Linda Dounia: Stillness, Gratefulness & Listening to your Gut (Interview)
Who is Linda Dounia?
Linda Dounia is an experimental artist, designer, and curator who investigates the philosophical implications of technocapitalism and its role in furthering systems of inequity.
Her practice is an active process for decolonizing her mind and untangling herself from the fragmented and exclusionary narratives that are associated with her identity by imagining alternative realities and futures. She is inspired by science fiction and speculative design in this endeavor.

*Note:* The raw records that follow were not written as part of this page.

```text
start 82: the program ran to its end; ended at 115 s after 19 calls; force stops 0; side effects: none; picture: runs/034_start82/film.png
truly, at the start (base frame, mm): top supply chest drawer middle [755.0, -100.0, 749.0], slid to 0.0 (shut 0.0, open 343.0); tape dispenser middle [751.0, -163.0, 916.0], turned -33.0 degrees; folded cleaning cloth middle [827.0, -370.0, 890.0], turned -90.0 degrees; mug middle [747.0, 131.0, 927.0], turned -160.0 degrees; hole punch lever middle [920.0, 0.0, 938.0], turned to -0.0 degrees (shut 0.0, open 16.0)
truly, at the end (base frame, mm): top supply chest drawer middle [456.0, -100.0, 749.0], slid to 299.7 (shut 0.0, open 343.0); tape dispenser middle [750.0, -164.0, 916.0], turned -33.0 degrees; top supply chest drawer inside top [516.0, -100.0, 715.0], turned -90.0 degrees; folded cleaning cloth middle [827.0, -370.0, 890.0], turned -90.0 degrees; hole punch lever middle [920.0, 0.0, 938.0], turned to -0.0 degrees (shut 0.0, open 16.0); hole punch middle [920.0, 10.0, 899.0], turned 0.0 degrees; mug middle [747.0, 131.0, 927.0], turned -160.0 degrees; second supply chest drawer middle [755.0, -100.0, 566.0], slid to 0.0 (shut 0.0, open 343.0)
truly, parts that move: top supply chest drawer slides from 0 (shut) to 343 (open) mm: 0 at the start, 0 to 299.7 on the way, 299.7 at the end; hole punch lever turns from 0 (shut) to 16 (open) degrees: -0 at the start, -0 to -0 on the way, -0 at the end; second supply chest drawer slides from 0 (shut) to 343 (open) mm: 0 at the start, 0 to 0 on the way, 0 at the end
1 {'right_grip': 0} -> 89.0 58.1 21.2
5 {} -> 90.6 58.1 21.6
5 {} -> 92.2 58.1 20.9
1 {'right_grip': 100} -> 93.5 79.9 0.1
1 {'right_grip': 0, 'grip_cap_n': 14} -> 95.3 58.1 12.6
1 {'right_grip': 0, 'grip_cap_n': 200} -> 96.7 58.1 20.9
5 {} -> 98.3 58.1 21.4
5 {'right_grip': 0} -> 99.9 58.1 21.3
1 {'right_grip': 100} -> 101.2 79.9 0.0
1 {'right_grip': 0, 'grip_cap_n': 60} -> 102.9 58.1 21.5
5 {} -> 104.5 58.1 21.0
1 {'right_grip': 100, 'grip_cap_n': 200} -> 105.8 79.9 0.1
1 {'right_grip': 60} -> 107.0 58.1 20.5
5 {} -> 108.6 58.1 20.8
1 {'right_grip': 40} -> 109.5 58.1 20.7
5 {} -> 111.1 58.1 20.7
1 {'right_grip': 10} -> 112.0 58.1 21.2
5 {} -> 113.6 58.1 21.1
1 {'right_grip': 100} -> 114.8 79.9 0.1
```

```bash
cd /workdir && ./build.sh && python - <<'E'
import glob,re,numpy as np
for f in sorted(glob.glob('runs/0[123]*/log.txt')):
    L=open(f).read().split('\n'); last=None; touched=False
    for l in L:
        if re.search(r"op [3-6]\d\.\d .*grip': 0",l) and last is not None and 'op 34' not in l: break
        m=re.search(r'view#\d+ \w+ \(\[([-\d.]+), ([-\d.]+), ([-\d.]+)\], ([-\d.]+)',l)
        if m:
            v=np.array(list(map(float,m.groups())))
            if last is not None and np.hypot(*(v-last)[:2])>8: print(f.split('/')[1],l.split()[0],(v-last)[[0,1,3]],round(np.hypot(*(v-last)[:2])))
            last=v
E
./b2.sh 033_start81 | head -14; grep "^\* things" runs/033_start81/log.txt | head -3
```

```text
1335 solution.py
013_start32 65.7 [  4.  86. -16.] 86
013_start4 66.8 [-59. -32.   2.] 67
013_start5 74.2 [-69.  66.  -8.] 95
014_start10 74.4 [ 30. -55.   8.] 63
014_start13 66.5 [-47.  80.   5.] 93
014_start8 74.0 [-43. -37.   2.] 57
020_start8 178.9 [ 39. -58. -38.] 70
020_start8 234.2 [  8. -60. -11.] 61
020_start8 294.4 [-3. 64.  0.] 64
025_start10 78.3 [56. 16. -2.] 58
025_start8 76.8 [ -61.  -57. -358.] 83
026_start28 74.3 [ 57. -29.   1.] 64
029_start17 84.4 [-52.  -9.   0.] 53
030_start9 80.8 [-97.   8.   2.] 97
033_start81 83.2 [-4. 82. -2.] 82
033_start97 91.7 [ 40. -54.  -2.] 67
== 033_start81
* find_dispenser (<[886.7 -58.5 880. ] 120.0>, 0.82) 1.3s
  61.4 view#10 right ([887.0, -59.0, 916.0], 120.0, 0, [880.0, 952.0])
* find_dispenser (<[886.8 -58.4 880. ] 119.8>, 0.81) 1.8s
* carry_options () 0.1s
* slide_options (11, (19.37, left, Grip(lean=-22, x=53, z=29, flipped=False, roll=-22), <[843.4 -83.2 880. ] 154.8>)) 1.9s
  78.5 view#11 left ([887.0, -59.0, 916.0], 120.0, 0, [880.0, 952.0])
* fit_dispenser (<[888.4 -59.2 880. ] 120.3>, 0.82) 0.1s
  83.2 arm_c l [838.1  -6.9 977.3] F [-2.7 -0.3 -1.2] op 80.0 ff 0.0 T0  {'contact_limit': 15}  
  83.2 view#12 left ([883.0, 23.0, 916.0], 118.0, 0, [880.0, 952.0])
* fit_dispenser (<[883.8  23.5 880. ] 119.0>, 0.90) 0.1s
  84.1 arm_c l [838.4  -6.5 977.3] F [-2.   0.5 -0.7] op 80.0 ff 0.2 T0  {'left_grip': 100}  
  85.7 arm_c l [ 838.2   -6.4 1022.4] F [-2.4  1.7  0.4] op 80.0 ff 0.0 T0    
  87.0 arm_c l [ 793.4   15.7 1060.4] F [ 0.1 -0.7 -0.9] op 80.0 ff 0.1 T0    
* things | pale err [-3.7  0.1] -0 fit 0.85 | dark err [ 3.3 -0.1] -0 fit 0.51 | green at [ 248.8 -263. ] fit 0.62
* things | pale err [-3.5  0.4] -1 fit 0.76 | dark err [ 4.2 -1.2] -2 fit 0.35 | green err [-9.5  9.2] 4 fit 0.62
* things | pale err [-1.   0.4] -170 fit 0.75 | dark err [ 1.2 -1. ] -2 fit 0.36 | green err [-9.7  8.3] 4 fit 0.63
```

Her work mediates alternative truths and excluded ways of being and doing. It is formed in the liminal space between the immaterial and the material through the combination of analog and digital mediums – acrylic, ink, pastels, markers, scanners, vector, video, GANs, generative AI, code, and a range of materials not intended for art making.
Her work has been exhibited at Christie’s, Larsen Warner Gallery, Unit London, Art X Lagos, Partcours, Art Basel (Basel, Miami), The Dakar Biennale, Artsy NFT, Digital Art Fair Asia, and Art Dubai. She has curated exhibitions on Feral File, SuperRare, and Foundation.
What is something you wish someone had told you before becoming an artist?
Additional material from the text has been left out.